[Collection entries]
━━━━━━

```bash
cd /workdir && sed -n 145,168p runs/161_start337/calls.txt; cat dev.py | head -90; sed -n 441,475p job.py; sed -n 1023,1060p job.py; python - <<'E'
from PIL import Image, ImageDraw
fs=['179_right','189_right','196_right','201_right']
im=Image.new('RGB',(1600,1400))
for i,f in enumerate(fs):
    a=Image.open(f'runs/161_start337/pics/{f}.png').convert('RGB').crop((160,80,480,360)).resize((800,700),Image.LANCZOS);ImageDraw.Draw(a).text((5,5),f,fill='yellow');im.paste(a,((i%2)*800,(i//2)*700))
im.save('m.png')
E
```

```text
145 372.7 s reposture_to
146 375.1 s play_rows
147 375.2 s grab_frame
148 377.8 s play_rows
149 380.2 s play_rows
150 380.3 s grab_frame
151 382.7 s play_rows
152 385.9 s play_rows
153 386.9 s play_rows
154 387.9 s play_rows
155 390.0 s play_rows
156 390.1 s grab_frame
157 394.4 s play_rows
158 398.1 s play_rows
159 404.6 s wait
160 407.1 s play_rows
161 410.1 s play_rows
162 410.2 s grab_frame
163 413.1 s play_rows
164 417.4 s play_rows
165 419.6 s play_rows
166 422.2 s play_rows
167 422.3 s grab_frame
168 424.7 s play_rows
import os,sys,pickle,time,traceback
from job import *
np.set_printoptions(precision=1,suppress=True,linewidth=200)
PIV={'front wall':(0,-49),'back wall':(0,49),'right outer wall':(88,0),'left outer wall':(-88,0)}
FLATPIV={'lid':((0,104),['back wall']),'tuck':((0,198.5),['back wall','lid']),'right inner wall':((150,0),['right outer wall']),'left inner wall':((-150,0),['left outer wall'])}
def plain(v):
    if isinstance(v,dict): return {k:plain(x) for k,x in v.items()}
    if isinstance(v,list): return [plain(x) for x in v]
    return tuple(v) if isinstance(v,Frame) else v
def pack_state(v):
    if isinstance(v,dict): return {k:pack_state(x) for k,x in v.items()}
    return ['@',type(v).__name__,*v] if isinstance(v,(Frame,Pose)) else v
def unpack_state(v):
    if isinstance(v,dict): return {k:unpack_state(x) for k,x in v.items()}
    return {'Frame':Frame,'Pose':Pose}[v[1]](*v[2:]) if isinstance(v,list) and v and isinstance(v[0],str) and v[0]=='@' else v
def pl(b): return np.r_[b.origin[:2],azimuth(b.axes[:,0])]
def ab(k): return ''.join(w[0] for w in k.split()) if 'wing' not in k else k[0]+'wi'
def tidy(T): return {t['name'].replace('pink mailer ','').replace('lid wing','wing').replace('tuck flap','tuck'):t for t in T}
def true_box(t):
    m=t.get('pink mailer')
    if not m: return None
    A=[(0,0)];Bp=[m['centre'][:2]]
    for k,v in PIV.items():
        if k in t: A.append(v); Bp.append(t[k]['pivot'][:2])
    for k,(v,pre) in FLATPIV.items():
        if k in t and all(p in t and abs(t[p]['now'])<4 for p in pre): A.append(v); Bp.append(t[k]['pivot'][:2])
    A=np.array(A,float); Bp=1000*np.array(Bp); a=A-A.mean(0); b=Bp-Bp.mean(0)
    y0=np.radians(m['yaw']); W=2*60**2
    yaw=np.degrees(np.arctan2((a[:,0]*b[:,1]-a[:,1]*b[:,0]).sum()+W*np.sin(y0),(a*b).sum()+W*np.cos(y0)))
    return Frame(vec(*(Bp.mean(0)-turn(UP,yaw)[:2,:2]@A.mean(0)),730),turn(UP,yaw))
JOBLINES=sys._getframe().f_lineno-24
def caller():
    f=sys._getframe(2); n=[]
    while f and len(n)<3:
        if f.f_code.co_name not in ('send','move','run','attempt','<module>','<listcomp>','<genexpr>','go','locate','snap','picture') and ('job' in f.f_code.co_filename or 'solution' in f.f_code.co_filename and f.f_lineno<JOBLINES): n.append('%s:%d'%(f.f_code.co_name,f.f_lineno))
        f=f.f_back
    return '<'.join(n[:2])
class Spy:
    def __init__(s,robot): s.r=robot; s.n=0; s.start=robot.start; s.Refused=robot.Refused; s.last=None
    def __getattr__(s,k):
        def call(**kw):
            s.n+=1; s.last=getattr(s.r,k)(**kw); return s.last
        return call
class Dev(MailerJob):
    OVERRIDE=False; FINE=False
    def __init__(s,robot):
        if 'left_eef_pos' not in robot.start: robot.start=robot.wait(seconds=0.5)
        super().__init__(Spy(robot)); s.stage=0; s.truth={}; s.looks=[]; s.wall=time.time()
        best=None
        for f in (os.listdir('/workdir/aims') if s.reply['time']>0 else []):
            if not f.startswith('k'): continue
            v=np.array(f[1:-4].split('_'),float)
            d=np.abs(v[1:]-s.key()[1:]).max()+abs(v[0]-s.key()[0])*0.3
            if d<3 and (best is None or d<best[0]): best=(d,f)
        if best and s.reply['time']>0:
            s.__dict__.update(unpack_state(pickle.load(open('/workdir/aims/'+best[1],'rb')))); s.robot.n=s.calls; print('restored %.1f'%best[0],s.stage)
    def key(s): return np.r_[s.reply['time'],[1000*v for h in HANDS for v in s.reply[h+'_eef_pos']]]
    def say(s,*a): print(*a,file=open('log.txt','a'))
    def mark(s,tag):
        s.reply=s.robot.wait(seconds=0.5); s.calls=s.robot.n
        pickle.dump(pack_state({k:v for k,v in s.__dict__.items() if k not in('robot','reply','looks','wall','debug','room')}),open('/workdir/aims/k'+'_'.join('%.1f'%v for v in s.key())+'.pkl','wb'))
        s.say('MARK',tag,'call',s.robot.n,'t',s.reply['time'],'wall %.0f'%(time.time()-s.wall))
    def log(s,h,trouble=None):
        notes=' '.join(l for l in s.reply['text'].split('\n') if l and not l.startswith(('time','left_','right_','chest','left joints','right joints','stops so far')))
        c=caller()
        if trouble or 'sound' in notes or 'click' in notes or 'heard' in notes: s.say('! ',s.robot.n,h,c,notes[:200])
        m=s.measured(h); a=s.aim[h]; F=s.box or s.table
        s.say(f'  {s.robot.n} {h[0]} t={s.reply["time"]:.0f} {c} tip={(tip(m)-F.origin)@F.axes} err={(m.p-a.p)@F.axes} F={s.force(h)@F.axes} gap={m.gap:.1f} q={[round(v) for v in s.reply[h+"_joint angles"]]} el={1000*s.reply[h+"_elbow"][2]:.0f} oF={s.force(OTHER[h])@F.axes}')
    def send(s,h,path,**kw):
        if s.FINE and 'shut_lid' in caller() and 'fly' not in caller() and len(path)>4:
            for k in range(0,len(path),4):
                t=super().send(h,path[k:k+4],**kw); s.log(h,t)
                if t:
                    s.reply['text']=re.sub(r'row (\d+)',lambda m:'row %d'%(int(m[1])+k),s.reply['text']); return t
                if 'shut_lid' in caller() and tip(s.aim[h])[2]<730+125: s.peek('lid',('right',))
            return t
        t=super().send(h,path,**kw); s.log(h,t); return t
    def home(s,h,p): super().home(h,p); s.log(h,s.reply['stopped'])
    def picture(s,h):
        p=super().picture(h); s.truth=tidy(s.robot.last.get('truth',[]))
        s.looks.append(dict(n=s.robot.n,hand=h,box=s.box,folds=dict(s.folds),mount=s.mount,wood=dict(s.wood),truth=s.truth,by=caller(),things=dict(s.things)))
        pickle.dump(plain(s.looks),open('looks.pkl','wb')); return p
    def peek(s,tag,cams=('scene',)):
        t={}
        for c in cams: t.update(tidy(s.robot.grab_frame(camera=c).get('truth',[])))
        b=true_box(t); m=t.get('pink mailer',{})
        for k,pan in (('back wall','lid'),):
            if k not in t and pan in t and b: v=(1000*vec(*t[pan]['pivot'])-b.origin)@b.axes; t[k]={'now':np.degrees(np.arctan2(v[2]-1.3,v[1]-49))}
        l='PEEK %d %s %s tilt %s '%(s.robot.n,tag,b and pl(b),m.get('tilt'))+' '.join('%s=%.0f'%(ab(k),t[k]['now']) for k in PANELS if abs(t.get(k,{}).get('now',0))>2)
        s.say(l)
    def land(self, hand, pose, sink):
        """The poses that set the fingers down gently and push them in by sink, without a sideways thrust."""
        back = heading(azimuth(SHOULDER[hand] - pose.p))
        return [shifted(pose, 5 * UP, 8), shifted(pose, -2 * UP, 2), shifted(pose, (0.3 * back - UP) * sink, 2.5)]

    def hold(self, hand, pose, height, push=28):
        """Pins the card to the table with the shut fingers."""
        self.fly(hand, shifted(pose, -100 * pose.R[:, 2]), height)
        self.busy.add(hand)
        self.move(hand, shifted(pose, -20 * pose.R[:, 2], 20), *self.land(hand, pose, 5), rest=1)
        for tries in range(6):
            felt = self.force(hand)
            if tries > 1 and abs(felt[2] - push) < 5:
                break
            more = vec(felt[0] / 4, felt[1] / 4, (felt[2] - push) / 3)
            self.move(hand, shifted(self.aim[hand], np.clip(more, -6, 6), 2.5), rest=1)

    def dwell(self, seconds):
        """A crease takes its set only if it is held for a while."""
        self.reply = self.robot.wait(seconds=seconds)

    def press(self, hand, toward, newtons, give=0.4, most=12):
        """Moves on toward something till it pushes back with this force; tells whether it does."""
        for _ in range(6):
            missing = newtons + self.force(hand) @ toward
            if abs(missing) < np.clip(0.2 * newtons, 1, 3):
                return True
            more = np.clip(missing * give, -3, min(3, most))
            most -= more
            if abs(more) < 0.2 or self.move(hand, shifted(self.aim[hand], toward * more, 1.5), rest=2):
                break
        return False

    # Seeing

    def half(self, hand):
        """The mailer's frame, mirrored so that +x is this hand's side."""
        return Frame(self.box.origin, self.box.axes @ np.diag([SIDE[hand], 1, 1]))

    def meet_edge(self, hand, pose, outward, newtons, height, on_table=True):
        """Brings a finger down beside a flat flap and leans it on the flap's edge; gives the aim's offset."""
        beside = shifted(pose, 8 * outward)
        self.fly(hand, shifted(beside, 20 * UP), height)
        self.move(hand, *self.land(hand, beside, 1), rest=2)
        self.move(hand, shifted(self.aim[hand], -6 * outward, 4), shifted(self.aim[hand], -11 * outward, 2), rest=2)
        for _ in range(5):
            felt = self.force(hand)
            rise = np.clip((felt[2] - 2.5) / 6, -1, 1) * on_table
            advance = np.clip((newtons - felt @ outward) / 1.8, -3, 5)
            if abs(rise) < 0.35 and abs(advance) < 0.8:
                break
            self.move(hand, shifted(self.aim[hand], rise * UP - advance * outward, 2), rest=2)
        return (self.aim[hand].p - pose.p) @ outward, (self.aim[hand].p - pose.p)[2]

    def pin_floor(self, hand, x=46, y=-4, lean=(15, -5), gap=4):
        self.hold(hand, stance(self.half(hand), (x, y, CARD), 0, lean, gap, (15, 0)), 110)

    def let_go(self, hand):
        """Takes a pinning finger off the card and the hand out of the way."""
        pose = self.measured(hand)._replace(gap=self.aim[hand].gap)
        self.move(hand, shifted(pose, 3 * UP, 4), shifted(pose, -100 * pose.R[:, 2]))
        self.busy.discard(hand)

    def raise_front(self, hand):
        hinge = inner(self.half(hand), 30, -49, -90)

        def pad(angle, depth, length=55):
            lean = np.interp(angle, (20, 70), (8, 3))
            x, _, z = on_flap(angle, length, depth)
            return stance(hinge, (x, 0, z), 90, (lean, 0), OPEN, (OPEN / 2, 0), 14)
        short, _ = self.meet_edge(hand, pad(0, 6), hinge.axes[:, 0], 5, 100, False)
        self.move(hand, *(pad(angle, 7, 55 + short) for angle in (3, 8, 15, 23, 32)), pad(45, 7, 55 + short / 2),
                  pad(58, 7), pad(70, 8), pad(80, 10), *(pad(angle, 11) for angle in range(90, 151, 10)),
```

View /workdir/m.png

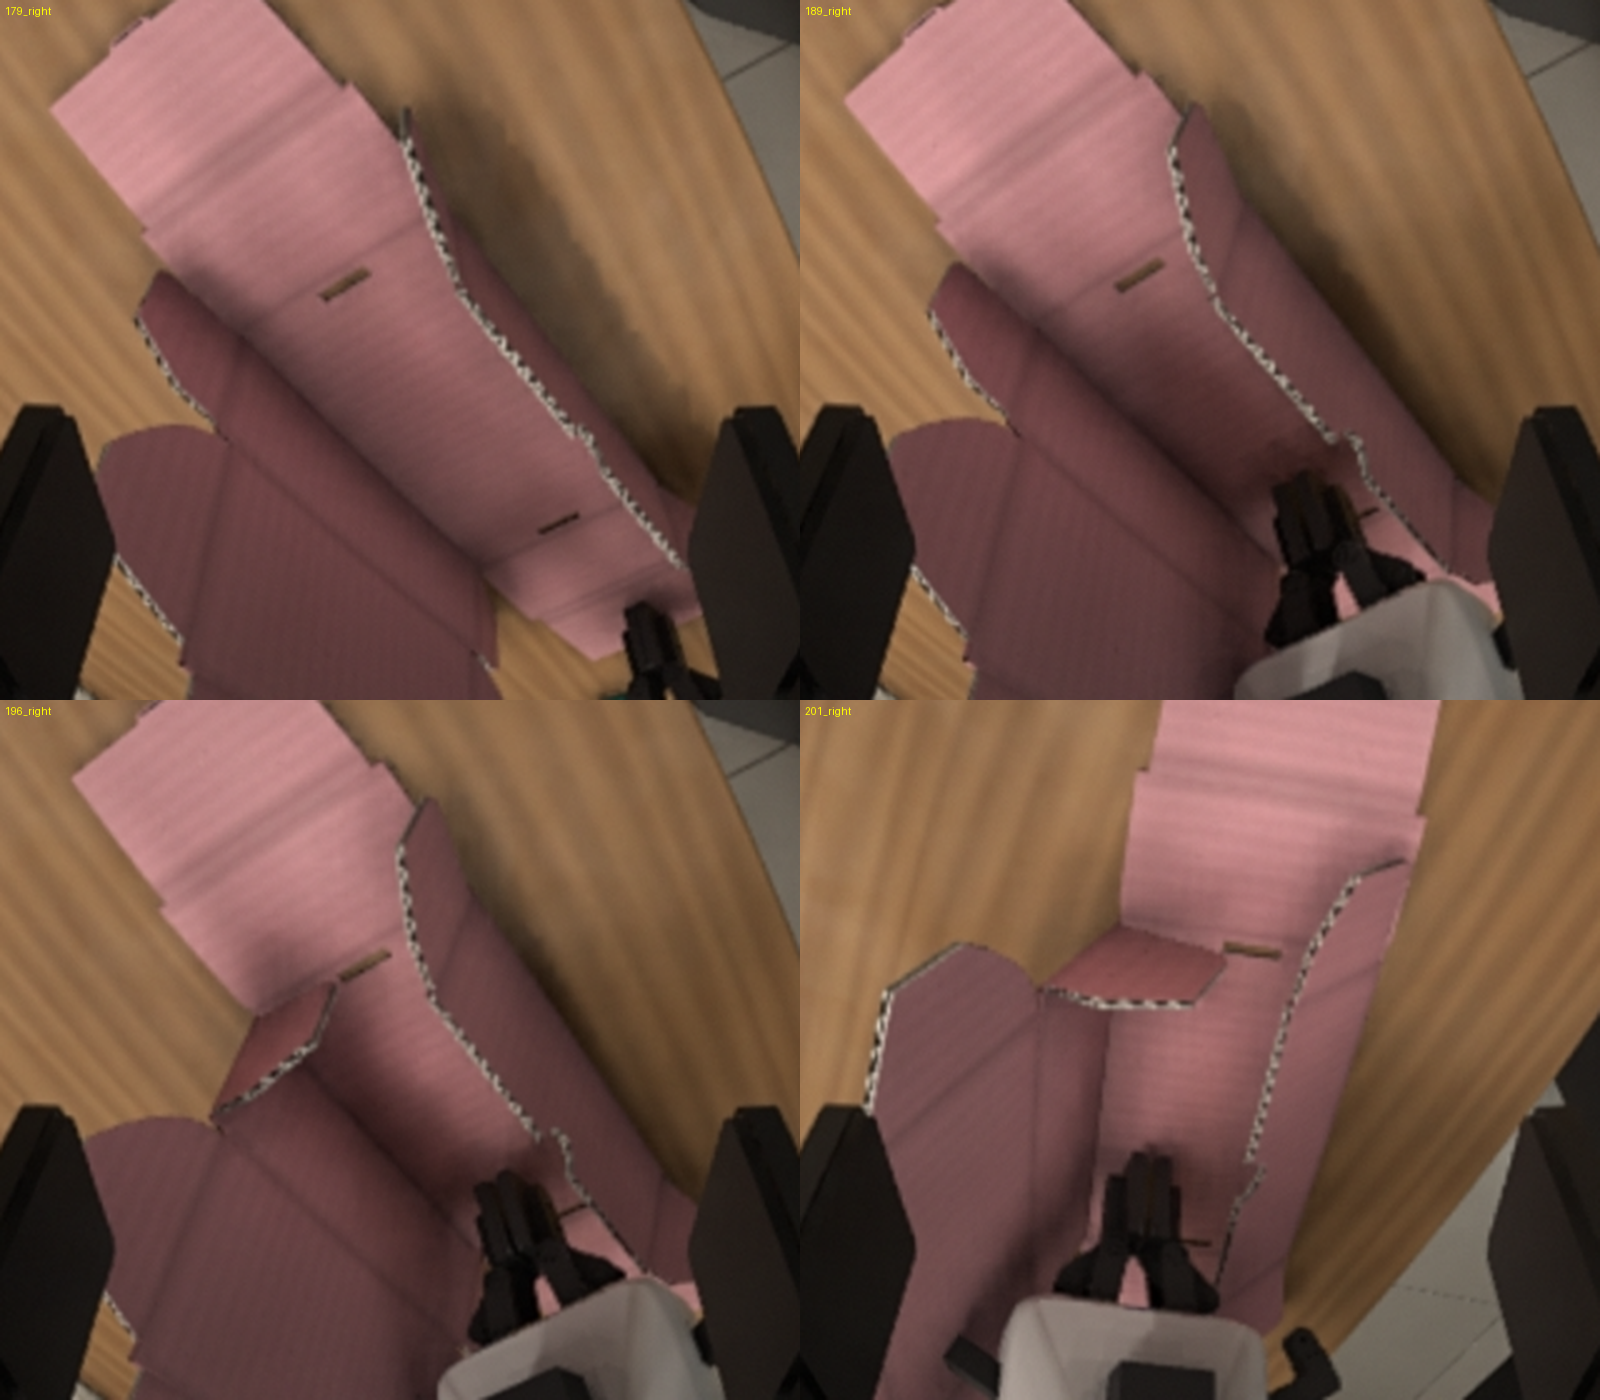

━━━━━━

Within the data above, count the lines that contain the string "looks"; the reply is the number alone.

4